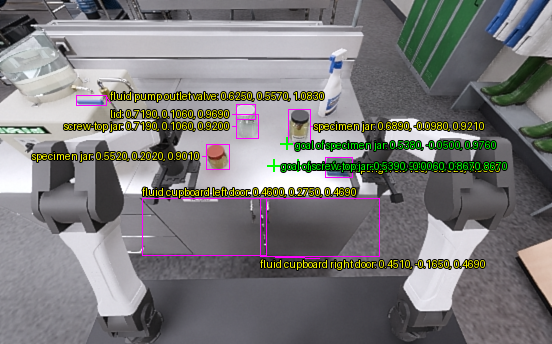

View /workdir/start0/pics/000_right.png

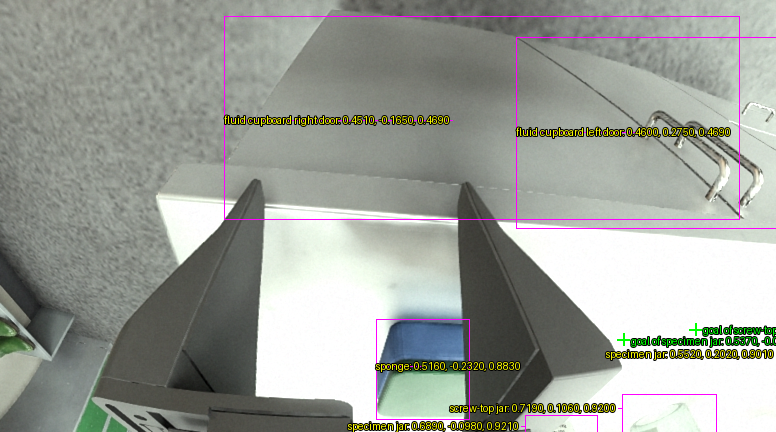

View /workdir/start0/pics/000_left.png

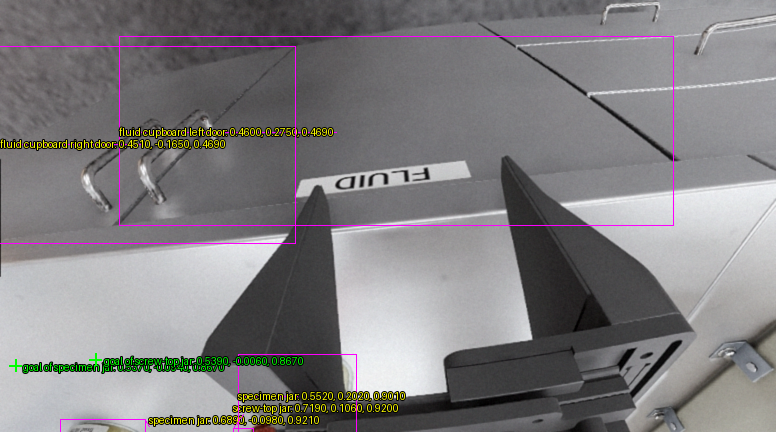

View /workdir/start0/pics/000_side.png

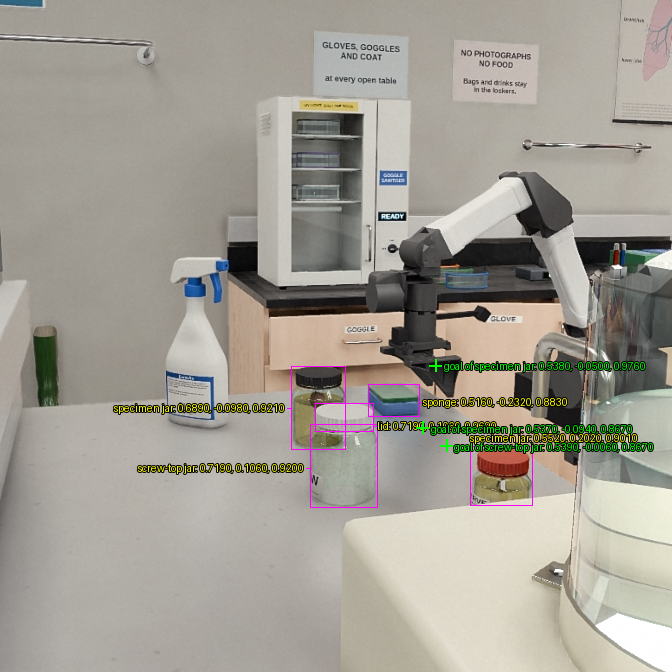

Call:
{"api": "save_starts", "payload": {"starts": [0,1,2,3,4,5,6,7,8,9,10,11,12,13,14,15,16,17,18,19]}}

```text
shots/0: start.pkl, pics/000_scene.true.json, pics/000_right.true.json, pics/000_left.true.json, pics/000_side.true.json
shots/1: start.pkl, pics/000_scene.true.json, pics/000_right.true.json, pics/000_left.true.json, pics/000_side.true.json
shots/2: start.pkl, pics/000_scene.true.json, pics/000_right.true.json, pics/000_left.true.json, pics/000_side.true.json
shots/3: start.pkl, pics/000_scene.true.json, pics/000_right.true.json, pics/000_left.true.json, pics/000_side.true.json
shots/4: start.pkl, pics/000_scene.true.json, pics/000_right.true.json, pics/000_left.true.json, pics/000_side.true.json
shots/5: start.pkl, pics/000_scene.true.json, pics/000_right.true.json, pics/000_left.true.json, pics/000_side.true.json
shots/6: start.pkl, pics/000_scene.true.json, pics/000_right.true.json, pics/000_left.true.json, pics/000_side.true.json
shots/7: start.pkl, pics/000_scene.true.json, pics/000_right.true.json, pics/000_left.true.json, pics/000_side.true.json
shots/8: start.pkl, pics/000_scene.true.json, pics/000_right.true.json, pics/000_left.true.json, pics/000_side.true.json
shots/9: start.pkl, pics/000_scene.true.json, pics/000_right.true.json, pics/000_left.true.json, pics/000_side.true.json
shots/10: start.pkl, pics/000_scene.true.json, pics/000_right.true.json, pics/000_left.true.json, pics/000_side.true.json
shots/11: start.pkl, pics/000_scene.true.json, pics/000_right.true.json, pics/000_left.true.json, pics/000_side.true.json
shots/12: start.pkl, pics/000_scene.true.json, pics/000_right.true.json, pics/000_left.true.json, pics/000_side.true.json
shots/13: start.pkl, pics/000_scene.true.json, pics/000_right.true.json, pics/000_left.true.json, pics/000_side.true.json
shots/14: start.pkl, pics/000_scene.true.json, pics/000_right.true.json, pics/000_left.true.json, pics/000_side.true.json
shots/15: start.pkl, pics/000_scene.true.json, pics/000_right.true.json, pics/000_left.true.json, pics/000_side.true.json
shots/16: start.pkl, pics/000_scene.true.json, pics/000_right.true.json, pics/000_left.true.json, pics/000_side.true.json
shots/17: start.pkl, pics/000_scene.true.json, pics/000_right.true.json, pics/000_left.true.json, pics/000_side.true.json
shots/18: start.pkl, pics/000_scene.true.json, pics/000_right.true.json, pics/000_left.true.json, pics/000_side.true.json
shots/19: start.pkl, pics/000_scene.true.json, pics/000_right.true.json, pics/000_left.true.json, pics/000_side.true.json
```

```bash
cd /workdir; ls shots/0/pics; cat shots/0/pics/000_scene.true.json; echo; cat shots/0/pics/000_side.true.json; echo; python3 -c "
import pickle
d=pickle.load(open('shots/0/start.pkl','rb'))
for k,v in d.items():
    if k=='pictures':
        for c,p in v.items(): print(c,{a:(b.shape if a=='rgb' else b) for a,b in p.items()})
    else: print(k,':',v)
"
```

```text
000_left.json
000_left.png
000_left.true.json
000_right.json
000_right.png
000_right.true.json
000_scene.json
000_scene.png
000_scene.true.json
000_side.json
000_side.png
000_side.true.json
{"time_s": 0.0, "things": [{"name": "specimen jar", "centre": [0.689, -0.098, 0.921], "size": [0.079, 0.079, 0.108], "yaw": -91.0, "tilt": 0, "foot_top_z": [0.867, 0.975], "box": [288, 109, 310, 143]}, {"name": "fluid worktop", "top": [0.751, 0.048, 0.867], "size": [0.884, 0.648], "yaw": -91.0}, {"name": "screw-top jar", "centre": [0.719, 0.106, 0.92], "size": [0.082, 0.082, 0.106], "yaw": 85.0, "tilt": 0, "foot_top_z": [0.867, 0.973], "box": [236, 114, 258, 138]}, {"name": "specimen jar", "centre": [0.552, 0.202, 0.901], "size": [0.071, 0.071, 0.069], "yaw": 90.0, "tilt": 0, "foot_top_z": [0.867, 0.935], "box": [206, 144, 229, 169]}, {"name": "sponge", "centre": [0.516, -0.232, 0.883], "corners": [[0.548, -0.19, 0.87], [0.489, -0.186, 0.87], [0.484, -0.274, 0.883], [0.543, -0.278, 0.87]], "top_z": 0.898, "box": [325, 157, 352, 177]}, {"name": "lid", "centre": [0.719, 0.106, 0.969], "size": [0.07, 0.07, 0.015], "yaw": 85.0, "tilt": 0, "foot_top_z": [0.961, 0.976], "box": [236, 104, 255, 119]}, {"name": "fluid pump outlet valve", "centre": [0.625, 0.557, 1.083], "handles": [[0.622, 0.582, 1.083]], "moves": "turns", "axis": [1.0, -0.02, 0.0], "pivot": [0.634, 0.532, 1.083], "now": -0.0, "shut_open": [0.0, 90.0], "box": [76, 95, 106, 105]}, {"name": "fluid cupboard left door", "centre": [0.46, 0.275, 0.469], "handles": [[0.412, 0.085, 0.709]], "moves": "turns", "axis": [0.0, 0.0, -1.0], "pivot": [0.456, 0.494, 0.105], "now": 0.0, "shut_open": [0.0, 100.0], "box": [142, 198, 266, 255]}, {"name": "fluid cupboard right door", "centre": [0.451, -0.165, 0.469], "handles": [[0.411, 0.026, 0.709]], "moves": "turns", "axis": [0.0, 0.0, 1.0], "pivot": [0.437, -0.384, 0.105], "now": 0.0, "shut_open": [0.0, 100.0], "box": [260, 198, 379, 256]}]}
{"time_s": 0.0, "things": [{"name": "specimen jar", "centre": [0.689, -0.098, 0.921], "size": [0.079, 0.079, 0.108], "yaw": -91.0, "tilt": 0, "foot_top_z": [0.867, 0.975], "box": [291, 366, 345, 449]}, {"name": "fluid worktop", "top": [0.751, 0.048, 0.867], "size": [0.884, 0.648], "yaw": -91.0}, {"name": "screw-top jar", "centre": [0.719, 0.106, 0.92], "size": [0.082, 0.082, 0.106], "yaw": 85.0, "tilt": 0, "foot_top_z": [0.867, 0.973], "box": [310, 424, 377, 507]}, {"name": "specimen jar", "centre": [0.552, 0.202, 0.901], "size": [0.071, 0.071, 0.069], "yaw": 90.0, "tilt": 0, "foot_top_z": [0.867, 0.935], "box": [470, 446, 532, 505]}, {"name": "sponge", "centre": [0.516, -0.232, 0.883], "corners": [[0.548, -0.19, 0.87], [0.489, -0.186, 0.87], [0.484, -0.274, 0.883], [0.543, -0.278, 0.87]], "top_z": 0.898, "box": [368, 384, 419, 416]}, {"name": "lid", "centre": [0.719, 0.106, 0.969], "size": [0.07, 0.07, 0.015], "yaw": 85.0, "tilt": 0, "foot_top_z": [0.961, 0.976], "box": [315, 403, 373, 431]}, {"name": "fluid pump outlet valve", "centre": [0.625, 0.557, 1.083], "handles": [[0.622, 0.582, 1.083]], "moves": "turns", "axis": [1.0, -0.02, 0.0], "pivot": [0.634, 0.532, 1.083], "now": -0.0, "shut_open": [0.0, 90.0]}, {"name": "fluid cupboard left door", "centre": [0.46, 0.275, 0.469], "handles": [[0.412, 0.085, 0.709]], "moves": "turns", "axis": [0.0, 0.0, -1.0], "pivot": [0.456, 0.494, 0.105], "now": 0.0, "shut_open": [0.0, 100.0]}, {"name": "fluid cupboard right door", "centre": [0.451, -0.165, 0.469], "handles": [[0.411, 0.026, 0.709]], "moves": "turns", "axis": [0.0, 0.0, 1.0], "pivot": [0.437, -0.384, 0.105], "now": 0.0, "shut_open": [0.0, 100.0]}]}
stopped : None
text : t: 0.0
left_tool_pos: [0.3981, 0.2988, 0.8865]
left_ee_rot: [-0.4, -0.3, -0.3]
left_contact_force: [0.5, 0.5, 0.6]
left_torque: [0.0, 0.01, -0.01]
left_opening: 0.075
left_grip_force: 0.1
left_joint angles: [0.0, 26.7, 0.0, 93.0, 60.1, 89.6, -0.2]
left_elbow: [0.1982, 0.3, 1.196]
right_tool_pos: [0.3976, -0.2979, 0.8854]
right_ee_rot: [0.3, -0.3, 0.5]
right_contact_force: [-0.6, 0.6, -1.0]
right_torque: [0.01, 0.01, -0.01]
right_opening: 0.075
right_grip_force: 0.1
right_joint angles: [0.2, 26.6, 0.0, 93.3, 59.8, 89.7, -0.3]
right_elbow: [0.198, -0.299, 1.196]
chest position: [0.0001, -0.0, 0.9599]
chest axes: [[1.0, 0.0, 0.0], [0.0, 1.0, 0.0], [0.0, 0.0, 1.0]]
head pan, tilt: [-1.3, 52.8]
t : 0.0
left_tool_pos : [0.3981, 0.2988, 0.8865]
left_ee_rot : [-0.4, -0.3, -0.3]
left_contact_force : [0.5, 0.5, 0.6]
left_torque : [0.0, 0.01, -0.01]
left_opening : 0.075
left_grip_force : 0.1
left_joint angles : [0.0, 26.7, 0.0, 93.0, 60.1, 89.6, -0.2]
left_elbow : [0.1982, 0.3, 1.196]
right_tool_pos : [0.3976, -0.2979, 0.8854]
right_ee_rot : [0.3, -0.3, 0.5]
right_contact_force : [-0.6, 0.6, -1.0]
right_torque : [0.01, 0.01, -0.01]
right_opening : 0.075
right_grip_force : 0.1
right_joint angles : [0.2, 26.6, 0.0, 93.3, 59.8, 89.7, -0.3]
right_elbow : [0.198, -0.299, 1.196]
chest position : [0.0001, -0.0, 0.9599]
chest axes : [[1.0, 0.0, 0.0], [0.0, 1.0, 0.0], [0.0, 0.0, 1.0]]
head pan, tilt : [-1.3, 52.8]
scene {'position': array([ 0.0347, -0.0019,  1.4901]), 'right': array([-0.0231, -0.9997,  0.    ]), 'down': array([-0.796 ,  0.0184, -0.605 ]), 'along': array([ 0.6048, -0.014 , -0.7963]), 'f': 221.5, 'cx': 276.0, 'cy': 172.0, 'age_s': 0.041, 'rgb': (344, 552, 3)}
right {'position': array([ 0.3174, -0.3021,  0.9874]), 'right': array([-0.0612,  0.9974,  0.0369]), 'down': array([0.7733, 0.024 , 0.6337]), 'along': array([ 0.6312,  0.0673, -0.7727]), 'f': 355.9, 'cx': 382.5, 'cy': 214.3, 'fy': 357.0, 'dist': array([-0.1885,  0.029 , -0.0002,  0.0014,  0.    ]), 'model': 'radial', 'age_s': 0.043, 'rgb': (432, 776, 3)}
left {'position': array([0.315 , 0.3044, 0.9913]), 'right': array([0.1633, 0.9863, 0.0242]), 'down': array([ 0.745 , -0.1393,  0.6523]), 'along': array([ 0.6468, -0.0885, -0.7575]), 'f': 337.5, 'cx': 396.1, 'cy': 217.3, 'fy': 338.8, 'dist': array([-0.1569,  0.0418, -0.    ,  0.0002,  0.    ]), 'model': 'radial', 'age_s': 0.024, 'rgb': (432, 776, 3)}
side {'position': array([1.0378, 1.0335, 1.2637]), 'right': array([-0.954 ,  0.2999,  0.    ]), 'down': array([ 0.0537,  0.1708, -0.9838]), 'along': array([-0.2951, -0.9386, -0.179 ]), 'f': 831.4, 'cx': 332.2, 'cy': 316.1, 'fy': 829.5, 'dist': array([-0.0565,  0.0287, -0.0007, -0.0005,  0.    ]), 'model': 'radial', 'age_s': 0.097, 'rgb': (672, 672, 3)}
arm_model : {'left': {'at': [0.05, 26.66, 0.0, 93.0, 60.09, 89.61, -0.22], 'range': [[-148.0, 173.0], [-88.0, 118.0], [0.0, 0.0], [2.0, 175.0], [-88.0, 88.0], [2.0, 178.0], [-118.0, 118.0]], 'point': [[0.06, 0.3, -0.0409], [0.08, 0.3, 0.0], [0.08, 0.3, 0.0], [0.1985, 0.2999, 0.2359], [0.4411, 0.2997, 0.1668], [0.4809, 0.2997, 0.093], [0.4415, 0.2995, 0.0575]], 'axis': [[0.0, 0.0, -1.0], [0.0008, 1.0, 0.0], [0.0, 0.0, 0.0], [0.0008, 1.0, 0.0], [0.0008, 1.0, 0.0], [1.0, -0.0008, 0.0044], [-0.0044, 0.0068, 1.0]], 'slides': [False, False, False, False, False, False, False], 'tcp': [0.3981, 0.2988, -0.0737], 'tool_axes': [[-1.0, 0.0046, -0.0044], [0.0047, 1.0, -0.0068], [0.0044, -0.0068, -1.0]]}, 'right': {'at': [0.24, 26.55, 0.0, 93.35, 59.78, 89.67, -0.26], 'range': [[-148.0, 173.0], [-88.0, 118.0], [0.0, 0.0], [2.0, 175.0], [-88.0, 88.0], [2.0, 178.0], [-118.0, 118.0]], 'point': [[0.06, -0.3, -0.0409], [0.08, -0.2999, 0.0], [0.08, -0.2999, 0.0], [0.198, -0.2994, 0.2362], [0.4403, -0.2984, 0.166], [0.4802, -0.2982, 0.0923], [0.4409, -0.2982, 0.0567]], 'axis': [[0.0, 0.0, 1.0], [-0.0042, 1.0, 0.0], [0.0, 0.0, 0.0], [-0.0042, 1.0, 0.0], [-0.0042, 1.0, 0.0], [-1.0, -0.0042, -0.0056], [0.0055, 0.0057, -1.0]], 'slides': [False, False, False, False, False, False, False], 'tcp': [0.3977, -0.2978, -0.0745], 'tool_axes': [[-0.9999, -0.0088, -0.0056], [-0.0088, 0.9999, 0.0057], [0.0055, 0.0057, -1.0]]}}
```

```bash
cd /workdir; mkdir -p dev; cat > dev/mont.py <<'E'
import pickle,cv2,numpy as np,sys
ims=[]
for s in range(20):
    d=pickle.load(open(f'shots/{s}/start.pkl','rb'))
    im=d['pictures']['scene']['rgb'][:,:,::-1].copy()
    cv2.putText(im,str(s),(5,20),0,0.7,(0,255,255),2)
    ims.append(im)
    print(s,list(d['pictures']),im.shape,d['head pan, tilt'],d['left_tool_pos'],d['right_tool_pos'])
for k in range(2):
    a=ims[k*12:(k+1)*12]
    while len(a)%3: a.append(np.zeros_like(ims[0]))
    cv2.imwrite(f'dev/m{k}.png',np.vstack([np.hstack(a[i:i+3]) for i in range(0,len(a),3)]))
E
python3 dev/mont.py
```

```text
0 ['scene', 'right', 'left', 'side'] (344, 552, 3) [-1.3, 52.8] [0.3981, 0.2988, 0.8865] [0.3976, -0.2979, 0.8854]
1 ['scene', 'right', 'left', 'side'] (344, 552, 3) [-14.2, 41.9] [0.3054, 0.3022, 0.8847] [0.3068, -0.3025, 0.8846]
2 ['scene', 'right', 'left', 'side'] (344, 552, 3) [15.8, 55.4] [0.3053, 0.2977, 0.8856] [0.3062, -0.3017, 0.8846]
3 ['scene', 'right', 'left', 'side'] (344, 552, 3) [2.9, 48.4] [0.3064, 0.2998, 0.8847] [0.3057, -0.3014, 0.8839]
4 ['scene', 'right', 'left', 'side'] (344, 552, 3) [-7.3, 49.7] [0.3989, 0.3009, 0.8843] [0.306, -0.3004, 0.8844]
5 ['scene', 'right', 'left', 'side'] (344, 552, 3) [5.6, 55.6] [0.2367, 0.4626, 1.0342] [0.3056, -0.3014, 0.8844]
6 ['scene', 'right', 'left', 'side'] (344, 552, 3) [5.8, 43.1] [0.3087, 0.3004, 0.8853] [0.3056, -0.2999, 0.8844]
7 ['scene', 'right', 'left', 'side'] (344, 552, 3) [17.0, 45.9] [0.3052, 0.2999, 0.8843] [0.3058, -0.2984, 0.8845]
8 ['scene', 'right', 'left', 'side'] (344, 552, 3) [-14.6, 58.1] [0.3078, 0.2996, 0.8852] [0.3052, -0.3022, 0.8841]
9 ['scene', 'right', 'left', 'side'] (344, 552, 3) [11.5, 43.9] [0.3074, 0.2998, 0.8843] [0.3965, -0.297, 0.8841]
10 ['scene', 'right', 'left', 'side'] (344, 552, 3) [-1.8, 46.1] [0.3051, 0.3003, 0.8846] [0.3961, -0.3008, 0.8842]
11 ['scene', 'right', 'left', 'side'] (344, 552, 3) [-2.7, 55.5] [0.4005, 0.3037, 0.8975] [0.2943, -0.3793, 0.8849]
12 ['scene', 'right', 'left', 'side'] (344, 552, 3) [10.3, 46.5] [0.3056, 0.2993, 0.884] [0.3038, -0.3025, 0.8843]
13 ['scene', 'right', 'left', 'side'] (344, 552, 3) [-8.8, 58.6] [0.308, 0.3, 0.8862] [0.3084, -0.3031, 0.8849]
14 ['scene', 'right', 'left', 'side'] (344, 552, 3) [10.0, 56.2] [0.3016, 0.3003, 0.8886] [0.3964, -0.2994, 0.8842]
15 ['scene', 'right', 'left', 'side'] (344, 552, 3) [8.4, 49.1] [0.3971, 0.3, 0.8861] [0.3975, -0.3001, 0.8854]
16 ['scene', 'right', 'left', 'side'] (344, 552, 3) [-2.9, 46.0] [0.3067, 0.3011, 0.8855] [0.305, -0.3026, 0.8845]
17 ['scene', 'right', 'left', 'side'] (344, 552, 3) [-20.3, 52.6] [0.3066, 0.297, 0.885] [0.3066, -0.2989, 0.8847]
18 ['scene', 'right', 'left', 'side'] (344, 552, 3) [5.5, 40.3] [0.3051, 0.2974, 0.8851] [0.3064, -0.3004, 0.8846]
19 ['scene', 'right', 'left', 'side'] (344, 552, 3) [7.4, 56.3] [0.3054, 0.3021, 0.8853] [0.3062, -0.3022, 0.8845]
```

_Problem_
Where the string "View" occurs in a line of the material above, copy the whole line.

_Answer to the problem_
View /workdir/start0/pics/000_right.png
View /workdir/start0/pics/000_left.png
View /workdir/start0/pics/000_side.png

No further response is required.